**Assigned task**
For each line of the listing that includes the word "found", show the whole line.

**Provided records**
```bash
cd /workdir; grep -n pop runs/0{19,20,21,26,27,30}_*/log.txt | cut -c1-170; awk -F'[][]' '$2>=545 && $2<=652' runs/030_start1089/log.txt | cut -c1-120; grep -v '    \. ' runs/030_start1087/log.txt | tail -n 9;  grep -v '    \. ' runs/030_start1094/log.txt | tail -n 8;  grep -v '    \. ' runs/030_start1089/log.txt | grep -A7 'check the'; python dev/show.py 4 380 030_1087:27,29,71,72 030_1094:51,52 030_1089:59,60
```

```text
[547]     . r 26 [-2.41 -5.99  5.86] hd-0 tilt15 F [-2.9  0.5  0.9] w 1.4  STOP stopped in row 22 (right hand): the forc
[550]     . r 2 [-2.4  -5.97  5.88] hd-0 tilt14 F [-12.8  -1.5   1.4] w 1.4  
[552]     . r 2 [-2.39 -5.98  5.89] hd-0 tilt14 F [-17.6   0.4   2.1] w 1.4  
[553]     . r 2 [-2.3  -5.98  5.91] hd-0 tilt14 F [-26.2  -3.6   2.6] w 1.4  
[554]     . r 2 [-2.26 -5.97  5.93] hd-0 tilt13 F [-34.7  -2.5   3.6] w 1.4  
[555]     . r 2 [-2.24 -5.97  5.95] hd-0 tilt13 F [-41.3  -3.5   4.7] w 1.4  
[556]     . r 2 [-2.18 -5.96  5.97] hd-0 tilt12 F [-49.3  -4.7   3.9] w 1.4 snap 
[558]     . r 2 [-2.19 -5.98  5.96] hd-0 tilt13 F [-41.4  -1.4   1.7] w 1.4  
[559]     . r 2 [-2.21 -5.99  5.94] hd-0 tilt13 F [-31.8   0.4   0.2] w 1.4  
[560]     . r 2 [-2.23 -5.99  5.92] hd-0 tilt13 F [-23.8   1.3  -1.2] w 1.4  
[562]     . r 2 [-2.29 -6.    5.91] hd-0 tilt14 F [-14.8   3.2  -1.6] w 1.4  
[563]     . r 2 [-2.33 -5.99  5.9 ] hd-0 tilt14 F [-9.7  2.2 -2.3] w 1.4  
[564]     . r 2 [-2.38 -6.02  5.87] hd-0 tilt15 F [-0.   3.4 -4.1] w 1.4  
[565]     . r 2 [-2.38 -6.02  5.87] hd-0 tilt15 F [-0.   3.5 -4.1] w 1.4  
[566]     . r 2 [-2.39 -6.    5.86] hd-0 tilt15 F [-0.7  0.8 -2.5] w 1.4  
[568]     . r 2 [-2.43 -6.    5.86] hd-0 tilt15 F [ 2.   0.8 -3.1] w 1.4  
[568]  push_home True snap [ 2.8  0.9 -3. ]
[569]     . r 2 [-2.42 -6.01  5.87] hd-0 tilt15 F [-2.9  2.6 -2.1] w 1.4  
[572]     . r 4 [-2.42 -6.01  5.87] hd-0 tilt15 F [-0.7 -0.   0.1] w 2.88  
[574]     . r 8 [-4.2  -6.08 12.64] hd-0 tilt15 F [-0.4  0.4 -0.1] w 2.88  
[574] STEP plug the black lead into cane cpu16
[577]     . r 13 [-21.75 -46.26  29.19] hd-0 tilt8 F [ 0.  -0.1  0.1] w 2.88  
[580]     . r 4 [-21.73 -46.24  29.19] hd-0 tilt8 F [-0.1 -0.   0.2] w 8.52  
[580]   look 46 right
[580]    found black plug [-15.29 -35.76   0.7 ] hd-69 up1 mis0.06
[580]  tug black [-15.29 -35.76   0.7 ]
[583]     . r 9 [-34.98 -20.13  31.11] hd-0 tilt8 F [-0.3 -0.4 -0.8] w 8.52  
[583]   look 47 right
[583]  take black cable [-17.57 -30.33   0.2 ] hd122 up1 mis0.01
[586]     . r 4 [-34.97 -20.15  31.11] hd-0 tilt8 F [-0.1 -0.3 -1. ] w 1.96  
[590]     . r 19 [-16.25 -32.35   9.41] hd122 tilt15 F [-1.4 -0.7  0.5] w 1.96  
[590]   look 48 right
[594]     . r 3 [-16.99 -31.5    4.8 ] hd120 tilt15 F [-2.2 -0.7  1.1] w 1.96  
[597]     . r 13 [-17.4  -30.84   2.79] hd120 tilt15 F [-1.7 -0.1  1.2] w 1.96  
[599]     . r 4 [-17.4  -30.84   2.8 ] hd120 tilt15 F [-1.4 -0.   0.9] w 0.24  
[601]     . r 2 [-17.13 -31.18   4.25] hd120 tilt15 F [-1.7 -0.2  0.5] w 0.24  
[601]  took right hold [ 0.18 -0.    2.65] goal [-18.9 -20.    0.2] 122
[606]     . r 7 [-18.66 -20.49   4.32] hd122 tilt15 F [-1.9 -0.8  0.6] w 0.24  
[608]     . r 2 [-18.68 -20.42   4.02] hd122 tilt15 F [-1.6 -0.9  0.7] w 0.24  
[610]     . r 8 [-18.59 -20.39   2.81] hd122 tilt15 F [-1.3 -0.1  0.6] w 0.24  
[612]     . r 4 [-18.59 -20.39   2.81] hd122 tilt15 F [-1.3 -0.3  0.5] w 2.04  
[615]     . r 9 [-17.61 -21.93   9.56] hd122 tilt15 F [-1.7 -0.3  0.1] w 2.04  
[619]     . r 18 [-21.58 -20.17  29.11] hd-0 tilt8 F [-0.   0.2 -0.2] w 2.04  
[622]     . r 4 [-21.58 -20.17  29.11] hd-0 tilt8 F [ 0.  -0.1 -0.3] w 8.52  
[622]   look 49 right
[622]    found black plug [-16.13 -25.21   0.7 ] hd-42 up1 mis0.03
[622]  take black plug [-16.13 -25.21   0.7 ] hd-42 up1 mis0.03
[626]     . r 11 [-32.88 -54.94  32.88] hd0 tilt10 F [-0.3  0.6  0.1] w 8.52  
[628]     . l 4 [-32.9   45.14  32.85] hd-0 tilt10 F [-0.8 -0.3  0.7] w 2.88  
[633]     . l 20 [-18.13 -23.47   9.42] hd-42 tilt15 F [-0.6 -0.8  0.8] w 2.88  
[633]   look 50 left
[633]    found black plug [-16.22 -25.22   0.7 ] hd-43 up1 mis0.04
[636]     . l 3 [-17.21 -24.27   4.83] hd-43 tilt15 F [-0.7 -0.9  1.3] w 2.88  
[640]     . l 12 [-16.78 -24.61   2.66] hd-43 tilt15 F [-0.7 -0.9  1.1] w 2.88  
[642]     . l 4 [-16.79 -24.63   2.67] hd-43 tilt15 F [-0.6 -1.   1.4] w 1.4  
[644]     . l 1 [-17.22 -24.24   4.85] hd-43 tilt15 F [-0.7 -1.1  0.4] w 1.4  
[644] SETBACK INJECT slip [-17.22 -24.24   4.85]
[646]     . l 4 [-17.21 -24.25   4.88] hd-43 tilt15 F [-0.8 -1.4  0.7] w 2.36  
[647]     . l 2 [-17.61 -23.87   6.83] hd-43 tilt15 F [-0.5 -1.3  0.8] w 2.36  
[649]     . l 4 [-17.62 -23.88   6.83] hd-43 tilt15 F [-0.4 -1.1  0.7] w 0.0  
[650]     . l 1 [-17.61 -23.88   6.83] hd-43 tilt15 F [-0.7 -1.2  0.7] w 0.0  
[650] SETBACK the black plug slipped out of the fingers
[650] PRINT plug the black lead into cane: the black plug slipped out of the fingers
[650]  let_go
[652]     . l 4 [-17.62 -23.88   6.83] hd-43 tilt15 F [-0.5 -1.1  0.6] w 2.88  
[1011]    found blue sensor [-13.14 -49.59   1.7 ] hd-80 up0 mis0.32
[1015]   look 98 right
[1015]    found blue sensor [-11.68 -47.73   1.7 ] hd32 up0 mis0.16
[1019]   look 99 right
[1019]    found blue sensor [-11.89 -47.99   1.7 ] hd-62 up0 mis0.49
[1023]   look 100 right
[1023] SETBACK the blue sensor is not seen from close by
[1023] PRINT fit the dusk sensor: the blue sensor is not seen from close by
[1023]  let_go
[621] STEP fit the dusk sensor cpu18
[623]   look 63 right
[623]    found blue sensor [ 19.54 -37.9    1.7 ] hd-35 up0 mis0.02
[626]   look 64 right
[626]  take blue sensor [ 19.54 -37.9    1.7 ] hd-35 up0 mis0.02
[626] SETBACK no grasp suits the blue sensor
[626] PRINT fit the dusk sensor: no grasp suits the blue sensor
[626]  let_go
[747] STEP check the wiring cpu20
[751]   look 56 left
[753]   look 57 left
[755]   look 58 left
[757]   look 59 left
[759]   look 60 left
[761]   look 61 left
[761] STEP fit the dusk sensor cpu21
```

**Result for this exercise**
[580]    found black plug [-15.29 -35.76   0.7 ] hd-69 up1 mis0.06
[622]    found black plug [-16.13 -25.21   0.7 ] hd-42 up1 mis0.03
[633]    found black plug [-16.22 -25.22   0.7 ] hd-43 up1 mis0.04
[1011]    found blue sensor [-13.14 -49.59   1.7 ] hd-80 up0 mis0.32
[1015]    found blue sensor [-11.68 -47.73   1.7 ] hd32 up0 mis0.16
[1019]    found blue sensor [-11.89 -47.99   1.7 ] hd-62 up0 mis0.49
[623]    found blue sensor [ 19.54 -37.9    1.7 ] hd-35 up0 mis0.02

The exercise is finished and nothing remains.